По возвращении в Петербург, Нелидова, в тиши своего уединения, следила за всеми перипетиями конца царствования Павла Петровича. Императрица Мария Феодоровна, посещая весьма часто Смольный институт, изливала пред Нелидовой свои горести и опасения; в те дни, когда императрица не могла быть в Смольном, она постоянно извещала ее о себе и о придворных событиях письменно. Из переписки этой видно, впрочем, что ни государыня, ни Нелидова, не представляли себе ясно характера и причин происходивших пред их глазами событий: они не понимали, что Павел Петрович уже был в сетях собственных своих врагов, которые управляли его гневом и милостью. Так, в письмах своих к Нелидовой, Мария Феодоровна восхваляла гр. Н. П. Панина и гр. Палена, не подозревая даже того, что в целях Палена, не стеснявшего в средствах, было исподволь, но постоянно возбуждать общественное мнение против государя и выставлять его действия в смешном виде; недаром один из исследователей этой темной эпохи, нравственно возмущенный предательски-иезуитским образом действий Палена, назвал его душой "мрачной, непроницаемой, как глубина ада". При таких обстоятельствах даже новое сближение Павла с Нелидовой едва-ли могло отозваться благоприятным образом на исходе его царствования, так как направление дел в это печальное время главным образом определялось придворными интригами, сокровенный смысл и цели которых даже для большинства участников сделались понятны гораздо позже. Как бы то ни было, но постарались устранить даже возможность такого сближения.
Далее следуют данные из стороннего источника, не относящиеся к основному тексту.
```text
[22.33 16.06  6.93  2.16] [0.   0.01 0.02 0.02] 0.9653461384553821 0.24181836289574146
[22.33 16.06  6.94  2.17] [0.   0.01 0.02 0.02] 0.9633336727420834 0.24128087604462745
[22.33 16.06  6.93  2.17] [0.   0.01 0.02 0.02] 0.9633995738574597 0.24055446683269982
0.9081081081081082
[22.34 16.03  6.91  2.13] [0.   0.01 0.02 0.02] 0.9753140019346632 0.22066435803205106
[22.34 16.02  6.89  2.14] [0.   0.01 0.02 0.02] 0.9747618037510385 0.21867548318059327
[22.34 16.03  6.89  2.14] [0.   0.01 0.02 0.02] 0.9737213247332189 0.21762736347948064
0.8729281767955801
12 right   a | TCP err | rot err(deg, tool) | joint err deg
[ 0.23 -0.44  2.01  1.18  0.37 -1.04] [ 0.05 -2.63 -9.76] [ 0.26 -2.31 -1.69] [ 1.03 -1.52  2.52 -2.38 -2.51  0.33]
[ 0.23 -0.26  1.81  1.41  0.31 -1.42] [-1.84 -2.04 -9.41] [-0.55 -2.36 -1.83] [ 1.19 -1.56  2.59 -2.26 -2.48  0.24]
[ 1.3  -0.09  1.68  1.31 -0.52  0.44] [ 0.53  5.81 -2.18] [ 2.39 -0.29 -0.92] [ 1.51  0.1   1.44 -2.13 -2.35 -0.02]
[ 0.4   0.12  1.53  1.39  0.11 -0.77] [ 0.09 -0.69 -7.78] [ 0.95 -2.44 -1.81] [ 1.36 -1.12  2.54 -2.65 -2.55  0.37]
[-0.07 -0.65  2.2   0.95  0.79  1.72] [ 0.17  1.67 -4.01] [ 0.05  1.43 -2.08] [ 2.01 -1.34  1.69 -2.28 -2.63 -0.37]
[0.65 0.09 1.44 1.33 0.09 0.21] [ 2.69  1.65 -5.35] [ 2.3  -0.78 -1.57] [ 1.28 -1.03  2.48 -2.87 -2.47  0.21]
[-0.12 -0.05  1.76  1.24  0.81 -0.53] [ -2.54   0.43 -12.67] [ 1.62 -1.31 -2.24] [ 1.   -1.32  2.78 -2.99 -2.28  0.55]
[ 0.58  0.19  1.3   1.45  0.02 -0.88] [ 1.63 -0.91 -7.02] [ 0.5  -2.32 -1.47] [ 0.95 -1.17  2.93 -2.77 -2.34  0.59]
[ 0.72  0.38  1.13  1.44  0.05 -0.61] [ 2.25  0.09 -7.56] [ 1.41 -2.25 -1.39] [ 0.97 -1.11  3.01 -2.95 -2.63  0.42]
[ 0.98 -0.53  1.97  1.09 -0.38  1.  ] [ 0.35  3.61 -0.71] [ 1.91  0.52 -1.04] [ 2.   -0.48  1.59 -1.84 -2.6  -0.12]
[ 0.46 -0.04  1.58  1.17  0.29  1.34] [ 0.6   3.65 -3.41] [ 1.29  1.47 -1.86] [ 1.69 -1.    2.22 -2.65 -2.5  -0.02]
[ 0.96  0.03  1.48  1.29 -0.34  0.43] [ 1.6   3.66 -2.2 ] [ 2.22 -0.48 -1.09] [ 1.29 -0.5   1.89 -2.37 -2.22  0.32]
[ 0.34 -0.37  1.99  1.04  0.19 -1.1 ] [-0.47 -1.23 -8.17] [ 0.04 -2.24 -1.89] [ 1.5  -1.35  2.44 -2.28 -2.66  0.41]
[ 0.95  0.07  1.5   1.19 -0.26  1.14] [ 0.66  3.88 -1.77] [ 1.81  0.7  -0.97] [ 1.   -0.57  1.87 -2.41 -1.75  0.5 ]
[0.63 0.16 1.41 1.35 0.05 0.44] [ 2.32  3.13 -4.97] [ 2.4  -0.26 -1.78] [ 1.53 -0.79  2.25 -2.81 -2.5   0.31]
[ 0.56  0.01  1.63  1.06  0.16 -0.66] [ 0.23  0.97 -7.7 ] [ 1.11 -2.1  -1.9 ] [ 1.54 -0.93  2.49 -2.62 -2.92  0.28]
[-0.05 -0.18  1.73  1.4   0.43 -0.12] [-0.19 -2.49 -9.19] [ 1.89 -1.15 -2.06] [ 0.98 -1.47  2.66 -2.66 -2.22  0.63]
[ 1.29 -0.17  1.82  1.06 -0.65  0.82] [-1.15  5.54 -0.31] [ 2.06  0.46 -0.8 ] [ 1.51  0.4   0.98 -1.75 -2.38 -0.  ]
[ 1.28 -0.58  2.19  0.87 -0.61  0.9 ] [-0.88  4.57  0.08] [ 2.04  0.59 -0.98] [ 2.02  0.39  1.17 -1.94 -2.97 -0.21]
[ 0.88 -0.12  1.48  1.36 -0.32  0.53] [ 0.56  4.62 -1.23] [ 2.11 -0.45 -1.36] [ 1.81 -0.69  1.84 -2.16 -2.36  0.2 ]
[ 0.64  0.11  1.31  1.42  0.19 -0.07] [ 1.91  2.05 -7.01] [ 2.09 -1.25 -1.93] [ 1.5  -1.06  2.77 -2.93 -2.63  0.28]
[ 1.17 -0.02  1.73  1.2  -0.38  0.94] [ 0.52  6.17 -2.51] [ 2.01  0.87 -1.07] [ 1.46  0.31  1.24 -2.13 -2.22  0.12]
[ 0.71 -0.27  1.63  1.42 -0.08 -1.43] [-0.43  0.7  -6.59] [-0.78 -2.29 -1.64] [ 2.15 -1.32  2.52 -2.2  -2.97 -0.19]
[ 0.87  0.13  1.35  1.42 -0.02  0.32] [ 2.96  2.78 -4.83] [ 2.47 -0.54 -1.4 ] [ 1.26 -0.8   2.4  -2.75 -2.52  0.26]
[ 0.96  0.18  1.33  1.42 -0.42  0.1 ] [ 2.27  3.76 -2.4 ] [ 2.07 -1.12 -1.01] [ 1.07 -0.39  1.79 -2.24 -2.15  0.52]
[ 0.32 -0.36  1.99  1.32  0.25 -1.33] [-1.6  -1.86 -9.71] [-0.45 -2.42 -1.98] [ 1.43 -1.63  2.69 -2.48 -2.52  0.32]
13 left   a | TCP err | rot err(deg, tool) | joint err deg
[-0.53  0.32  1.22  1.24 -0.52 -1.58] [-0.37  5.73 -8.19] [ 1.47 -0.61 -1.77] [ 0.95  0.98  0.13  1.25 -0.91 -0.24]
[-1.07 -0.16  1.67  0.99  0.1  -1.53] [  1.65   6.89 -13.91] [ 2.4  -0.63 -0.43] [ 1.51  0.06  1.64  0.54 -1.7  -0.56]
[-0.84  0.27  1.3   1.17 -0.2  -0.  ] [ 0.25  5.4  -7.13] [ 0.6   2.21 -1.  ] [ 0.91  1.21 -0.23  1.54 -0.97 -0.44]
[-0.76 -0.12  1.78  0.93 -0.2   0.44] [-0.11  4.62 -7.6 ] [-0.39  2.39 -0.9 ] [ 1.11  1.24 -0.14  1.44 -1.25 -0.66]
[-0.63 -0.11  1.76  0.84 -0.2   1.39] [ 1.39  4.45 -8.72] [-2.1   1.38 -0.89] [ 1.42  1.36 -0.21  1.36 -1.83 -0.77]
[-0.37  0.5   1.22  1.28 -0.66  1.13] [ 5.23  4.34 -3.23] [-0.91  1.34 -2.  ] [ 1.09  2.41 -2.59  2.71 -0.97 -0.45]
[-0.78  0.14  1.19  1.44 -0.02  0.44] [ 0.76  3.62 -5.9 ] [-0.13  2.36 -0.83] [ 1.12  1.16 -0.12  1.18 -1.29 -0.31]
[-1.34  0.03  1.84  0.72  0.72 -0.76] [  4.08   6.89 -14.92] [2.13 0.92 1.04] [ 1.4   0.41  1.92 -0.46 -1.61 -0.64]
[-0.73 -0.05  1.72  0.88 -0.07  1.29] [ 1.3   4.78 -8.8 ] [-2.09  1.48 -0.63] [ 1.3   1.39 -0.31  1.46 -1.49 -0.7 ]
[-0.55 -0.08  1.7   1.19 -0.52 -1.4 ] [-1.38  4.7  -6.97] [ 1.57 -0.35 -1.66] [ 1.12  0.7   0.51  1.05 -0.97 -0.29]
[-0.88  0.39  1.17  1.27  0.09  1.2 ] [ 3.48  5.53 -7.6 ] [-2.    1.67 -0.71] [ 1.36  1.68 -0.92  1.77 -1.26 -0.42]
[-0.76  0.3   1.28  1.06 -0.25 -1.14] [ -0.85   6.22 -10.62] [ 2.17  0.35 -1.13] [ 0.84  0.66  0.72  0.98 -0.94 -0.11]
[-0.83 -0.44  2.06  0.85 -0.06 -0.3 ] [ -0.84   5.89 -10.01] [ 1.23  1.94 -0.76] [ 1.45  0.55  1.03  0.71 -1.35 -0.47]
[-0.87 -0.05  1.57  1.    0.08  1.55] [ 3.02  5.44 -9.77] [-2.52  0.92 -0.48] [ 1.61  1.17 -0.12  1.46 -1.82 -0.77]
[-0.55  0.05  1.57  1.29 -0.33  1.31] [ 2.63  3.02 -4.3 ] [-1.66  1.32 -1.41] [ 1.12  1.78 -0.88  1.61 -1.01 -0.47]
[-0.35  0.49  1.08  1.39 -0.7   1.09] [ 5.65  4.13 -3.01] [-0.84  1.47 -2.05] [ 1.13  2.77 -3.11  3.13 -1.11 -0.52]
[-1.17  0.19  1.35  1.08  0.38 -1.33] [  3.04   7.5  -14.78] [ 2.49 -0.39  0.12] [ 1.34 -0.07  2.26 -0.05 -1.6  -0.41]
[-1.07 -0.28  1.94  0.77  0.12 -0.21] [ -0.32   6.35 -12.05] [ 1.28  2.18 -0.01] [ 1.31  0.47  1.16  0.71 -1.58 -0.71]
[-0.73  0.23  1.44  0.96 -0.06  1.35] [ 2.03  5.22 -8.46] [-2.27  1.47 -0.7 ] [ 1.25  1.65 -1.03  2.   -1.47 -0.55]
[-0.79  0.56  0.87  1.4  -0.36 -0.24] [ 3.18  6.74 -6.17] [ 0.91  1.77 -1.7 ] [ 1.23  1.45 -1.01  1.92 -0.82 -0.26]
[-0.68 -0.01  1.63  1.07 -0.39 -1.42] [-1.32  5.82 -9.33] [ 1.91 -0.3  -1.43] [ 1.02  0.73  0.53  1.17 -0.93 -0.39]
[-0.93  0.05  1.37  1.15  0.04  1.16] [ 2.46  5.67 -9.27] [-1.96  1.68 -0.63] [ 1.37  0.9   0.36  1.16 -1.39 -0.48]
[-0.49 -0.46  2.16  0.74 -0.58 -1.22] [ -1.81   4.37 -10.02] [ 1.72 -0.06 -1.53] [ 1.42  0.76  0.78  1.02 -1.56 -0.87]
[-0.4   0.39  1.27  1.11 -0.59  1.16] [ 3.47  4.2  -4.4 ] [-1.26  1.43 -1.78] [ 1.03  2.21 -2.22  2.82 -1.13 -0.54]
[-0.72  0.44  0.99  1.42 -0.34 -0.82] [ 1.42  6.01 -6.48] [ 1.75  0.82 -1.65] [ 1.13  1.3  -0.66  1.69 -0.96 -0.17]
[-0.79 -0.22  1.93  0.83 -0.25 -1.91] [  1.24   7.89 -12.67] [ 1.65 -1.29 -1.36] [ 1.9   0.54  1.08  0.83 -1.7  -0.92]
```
"Возвращение Нелидовой, - рассказывает Гейкинг, - сильно обеспокоило придворных интриганов: они стали бояться легко предвидимых последствий этого свидания. Пущены были в ход все подпольные интриги, чтобы удержать монарха от посещения своего старого друга. Его прогулки стали уже направляться в сторону Смольного; но Кутайсов, сопровождавший его повсюду по обязанности новой своей должности - обер-шталмейстера, сумел встревожить самолюбие Павла и этим удержать его от первого шага к этому сближению. Императрица, с другой стороны, узнав, что Павел колеблется и, по-видимому, желает опять увидеться с Нелидовой, старалась придать этому примирению торжественный оттенок. Она устроила у себя блестящий вечер, и государь обещал явиться на ее приглашение. Клика интриганов сочла себя погибшею; но княгиня Лопухина, - бывшая в это время уже замужем за князем Гагариным, - и Кутайсов напрягли все свои усилия для внушения Павлу, что он снова бросается в сети тех, от которых успел избавиться. После долгих колебаний, Павел переменил свое намерение и в 7 часов вечера назначенного дня послал сказать императрице, что он не прибудет на ее собрание. Он пошел еще дальше: торжественно обещал Лопухиной никогда не посещать Смольного, пока там будет проживать г-жа Нелидова". После этого Нелидовой оставалось только окончательно запереться у себя в Смольном. "Я поставила себе за правило, - писала она жене Гейкинга, - не видеться ни с кем, кроне моих институтских приятельниц, и от этой неизменной решимости ни за что не отступлю"… "И действительно, - прибавляет Гейкинг, - она ни разу не была в городе и постоянно жила в глубочайшем уединении". Единственным ее развлечением была постоянная переписка с Куракиным и Нелединским-Мелецким.